O Orador: Quando para aqui vim, abandonando os trabalhos da minha vida profissional, totalmente alheada dos meandros da política, fi-lo confiado na chama de fé que me comandava — para honra minha e dos meus conterrâneos — de, desvendando nesta Casa, e por intermédio dela, perante a Nação Portuguesa, o sudário de certas dissonâncias políticas de que está eivada a nossa legislação e que se não compadeceu com o sentimento igualitário que anima desde séculos o bom povo português, desfazer equívocos e mal-entendidos e promover uma aliança mais íntima entre os portugueses da Índia e os portugueses de Portugal.

Em demorado exame de consciência faço hoje um balanço da minha actuação parlamentar e sou forçado a constatar com pena, que a minha voz não conseguiu amaciar, quanto menos flectir, a rigidez dogmática dos texos legais!

Quando agora, finda a minha missão, regressar à minha terra, ao povo que me elegeu e virá pressuroso perguntar-me: “Que trazes de consolo para os nossos queixumes?” , terei que responder, humildemente, que volto com as mãos vazias!

De que serve, à grande massa dizer que a Comissão Parlamentar das Colónias, aquando do estudo das alterações à Carta Orgância, me fez a graça de votar por unanimidade a proposta que fiz para se riscar da nossa legislação a designação de “indígena” aos filhos da Índia, de Cabo Verde e de Macau?
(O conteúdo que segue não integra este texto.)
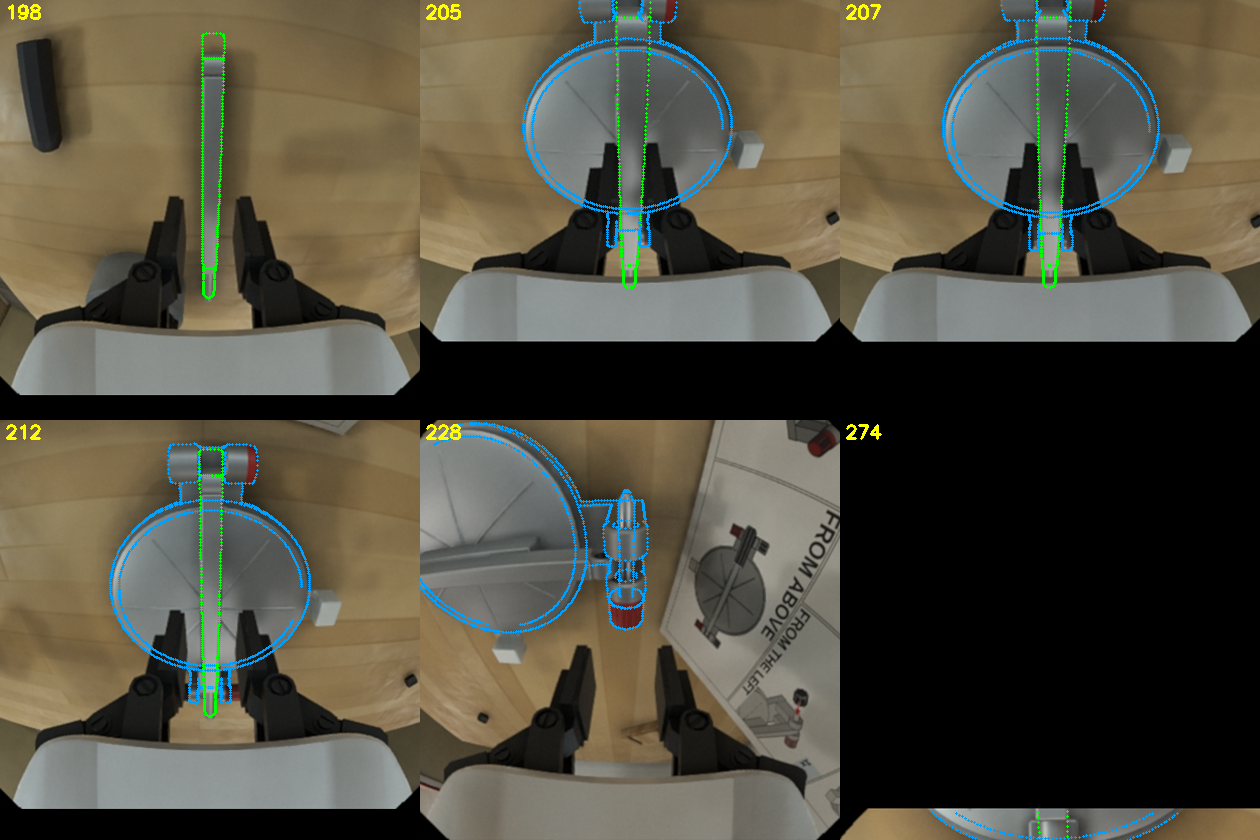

Responder-me-ão que é um platonismo teórico, a que dão desmentido as restrições para o recrutamento de indo-portugueses nos cargos administrativos em Moçambique, e no próprio solo da Índia as diferenças de subsídiso a europeus e a indianos  promovidos a europeus mercê da pena apresssada e irreflectida de simples decretos orçamentais!

De que me servirá dizer aos meus conterrâneos que a acção do Deputado é restrita, pois que o Regimento lhe veda praticamente a apresentação de propostas de lei? Como resultado final, a grande massa verá que não logrei, nem encher os seus celeiros de arroz nestes tempos de fome, nem dar-lhes uma estrada para as suas terrinhas ou um sino para as suas capelas, nem mesmo uma comenda, à falta de baronias, com que o Deputado d’Arcis de Balzac galardoava a deddicação dos seus eleitores…

Não logrei que se procurasse rever sequer na lei do recrutamento militar disposições que magoaram os sentimentos da minha terra, disposições que nesta Casa, na legislatura anterior, venceram por maioria de um voto apenas!

Não logrei que se revogasse a portaria que na Índia absorveu as regalias das câmaras municipais, transformando-as  — e tão impoliticamente no presente momento em que o slogan dos direitos populares inflama as massas em volta do nosso território — em um feudo da Repartição da Administração Civil.

Não logrei que no Conselho de Instrução Pública na Índia se incluísse um cidadão português representante das escolas inglesas, tão espalhadas em Goa, por fora a haver actualmente 12,000 estudantes desses cursos, em contraposição com menos de 500 nos cursos de Liceu.  E esta sugestão fora feita no intuito patriótico  de opor um dique à desnacionalização e de aproveitar cada filho de Goa que emigrasse como um centro de difusão no estrangeiro da nossa língua, que já foi, há menos de um século apenas, a “língua franca” do Indostão.

E nem mesmo logrei a providência comezinha de se revogar a portaria da nova nomenclatura das terras de Goa, com inovações obsoletas e supressões descabidas, que têm ferido a tradição, que a gente da minha terra cultiva com justificação e orgulho.

Escuda-se o Poder na concepção antiquada e centralista do prestígio da autoridade para manter coûte que coûte as suas decisões e desprezar o sentimento popular? São vitórias de Pirro, Sr. Presidente,afirmo-o deste lugar! Não se diga um dia que não houve quem lealmente vos prevenisse de que é necessário mudar de rumo!

Terão pois razão os eleitores da Índia em perguntar: de que serve, pois, a nossa representação parlamentar?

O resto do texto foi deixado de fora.